Ma con il nuovo clima politico da cui è scaturito il governo Monti, che di fatto ha archiviato lo schema della “seconda repubblica”, paiono esserci le condizioni per imbastire una seria proposta di riforma della legge elettorale in senso proporzionale, con quei correttivi mutuabili dai modelli spagnolo e tedesco, come autorevolmente proposto su queste colonne dal costituzionalista dell’Università Cattolica Vincenzo Satta e ribadito dal Forum delle associazioni di ispirazione cattolica nel mondo del lavoro.
Ciò con l’obiettivo di ridare adeguata rappresentanza alle istanze dei ceti lavoratori e delle fasce intermedie della società, di frenare il loro progressivo impoverimento e di contribuire ad invertire la tendenza all’aumento delle disuguaglianze.
Infatti, i sistemi maggioritari tendono a valorizzare le oligarchie a scapito di una selezione dal basso, dalle classi popolari, dei gruppi dirigenti  ed a riflettere nelle gerarchie politiche le gerarchie economiche che si sono formate in questi nuovi “anni ruggenti” della finanza speculativa che hanno preparato l’attuale disastro economico e sociale. In una fase di sconvolgimento della stessa composizione della società c’è bisogno di ridare una forte rappresentanza ai ceti lavoratori per evitare che il tracollo della classe media trascini con sé anche quello del nostro modello democratico.

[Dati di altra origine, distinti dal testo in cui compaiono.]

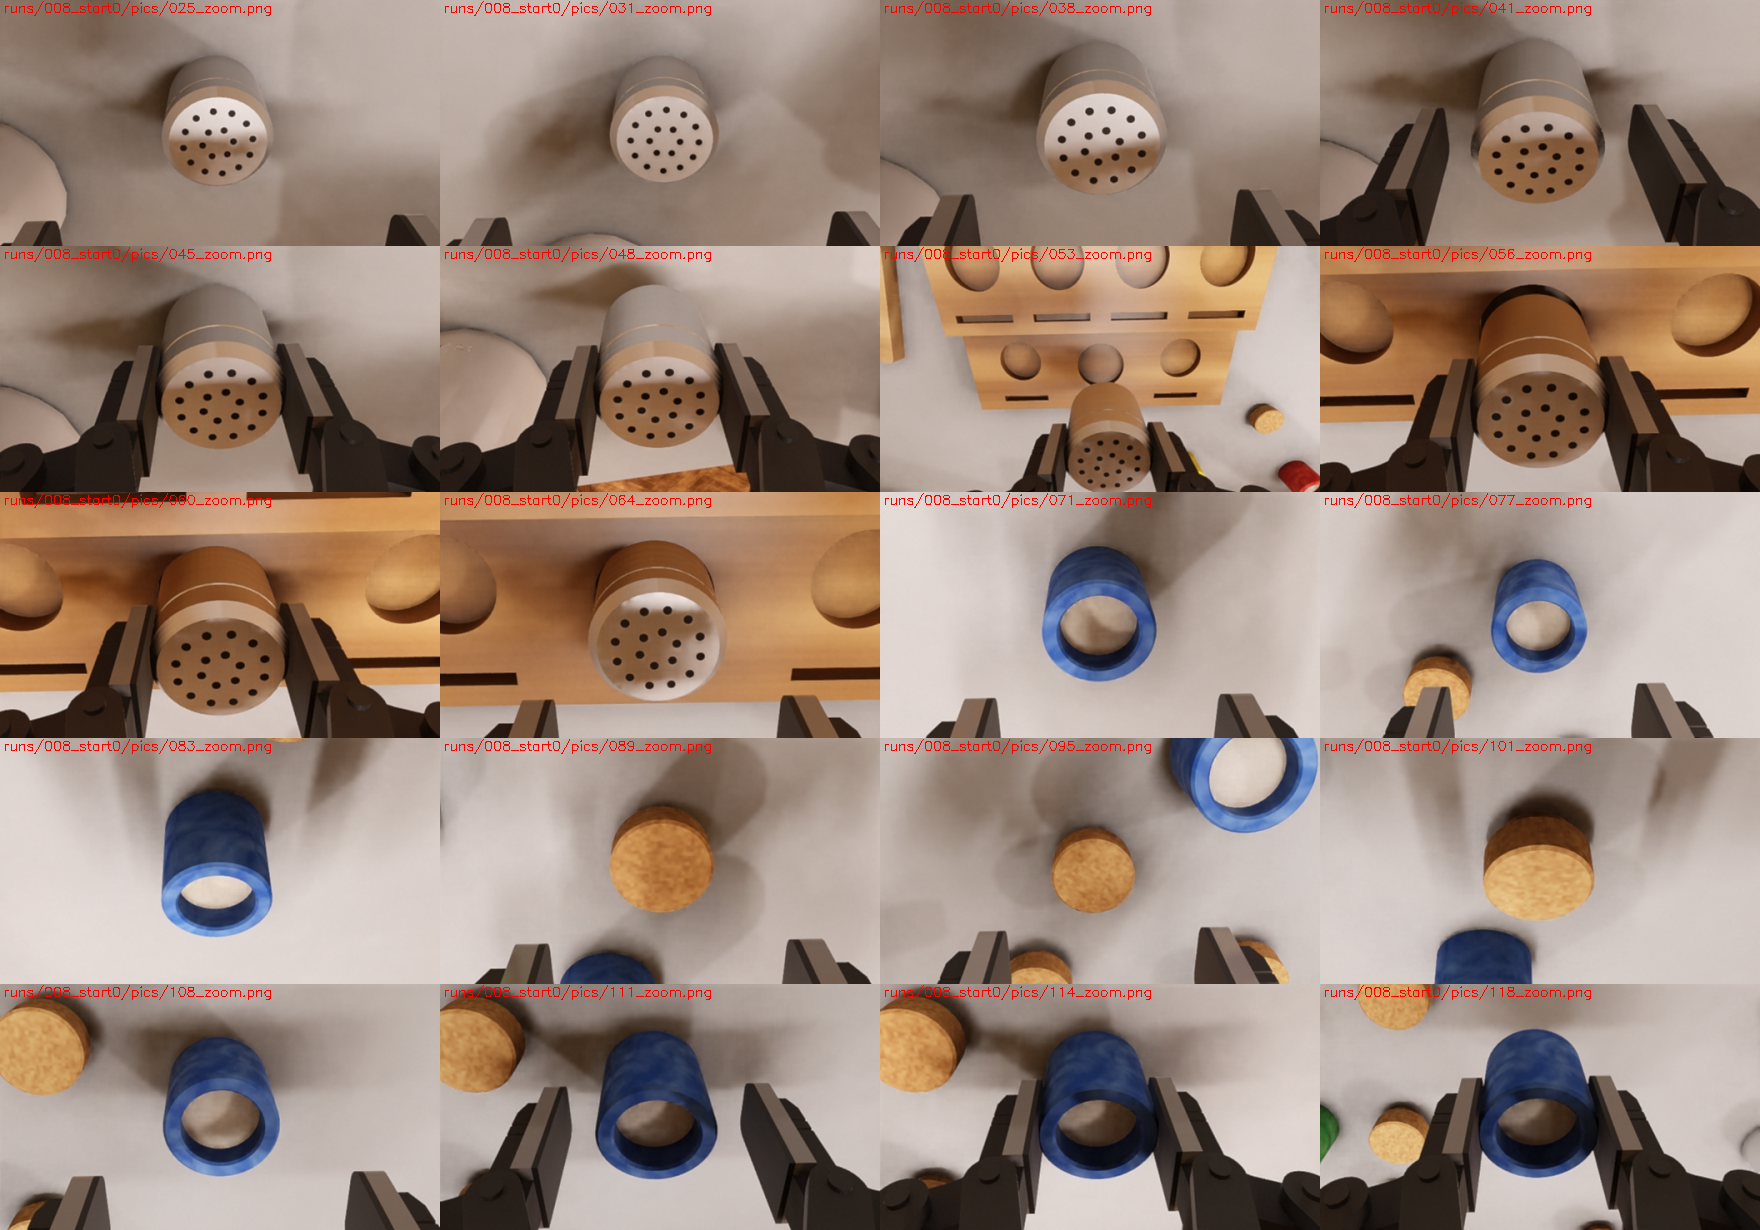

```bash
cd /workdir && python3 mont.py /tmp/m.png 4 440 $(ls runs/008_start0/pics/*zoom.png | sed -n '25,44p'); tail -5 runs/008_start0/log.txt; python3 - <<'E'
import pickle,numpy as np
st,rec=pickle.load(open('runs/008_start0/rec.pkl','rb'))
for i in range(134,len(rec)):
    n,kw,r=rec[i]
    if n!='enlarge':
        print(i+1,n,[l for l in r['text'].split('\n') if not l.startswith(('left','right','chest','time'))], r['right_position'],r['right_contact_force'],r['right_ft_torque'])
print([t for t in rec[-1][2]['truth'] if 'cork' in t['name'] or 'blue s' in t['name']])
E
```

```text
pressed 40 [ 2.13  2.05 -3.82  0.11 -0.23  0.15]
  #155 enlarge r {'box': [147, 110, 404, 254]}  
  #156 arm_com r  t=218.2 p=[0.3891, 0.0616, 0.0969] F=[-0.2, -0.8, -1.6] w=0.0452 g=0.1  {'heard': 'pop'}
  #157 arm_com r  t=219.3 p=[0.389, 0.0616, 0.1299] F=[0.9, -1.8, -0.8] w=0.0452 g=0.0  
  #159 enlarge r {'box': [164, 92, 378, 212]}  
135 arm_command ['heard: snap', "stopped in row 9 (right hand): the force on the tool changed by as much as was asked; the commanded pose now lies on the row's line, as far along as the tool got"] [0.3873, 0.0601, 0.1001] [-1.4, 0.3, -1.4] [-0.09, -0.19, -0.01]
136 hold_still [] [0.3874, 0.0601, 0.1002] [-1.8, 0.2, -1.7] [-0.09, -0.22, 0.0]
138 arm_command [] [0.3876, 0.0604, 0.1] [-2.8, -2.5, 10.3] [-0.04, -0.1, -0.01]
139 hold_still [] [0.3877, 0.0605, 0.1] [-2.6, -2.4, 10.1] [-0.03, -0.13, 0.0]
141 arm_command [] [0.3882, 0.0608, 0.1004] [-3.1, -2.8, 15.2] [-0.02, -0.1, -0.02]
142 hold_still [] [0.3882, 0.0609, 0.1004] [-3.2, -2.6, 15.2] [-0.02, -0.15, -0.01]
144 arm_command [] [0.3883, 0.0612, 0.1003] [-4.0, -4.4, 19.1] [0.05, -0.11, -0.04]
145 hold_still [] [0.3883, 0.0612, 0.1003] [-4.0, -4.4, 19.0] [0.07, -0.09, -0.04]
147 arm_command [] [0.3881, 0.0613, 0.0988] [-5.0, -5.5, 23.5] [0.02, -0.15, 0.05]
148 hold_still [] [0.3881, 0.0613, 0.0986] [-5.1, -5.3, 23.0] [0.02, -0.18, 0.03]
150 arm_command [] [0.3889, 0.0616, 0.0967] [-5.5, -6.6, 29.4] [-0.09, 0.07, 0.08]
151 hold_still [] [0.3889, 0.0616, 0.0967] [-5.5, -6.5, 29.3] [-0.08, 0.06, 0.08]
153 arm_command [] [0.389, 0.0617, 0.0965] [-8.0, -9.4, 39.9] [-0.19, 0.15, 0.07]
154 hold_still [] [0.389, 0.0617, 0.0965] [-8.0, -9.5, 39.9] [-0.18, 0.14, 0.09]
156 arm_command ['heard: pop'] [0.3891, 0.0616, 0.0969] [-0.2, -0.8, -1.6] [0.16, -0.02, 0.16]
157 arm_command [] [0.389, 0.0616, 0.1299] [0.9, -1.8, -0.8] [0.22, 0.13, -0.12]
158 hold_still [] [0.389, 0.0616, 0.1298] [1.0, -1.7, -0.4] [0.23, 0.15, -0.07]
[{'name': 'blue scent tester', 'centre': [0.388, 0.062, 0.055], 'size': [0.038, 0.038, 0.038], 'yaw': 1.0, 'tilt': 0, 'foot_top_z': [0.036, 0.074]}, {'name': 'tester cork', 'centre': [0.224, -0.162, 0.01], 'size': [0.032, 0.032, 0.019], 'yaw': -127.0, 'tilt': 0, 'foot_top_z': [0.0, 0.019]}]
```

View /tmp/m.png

Per queste ragioni il dibattito sulla legge elettorale, che può apparire astruso e per addetti ai lavori, costituisce in realtà un tassello importante ed imprescindibile per una nuova strategia riformista la quale, in questo delicatissimo  2012 – per il Paese, per l’Occidente – permetta di individuare per tempo la necessità di scelte che sembrano ancora disdegnate dal pensiero dominante, prima che queste si impongano per stato di necessità e siano gestite da forze che non diano sufficiente garanzia di affidabilità democratica.